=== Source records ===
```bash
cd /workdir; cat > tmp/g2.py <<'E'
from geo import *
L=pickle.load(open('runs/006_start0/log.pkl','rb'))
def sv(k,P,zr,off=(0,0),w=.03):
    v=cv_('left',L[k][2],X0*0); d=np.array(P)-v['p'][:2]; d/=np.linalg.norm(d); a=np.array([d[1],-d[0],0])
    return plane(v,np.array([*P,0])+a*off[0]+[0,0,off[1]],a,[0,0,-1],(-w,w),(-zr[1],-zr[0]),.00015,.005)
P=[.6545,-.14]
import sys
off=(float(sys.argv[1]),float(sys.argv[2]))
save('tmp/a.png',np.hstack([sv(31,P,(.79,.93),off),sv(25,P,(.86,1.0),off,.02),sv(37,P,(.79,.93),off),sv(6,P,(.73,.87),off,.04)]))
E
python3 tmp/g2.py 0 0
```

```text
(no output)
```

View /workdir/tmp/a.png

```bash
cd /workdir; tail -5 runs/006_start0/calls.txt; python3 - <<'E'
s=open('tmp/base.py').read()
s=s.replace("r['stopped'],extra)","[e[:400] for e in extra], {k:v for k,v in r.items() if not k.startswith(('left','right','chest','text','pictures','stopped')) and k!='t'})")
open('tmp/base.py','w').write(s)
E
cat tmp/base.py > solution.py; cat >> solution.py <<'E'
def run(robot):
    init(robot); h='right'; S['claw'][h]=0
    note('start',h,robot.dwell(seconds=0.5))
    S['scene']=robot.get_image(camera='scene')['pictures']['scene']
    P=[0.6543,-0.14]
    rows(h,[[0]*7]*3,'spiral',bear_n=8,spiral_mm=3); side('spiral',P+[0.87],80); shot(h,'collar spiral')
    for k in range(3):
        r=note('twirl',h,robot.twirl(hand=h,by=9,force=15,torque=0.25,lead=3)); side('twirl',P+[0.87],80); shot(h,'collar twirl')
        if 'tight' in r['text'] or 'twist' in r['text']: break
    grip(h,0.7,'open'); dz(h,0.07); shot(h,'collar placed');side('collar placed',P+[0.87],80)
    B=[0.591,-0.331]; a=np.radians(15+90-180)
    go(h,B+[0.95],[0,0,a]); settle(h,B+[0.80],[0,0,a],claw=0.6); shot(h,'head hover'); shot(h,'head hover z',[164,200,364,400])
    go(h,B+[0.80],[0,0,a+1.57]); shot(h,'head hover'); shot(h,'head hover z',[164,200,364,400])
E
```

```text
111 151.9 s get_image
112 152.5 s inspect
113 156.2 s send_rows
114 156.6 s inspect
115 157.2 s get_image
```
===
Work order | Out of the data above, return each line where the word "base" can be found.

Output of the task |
s=open('tmp/base.py').read()
open('tmp/base.py','w').write(s)
cat tmp/base.py > solution.py; cat >> solution.py <<'E'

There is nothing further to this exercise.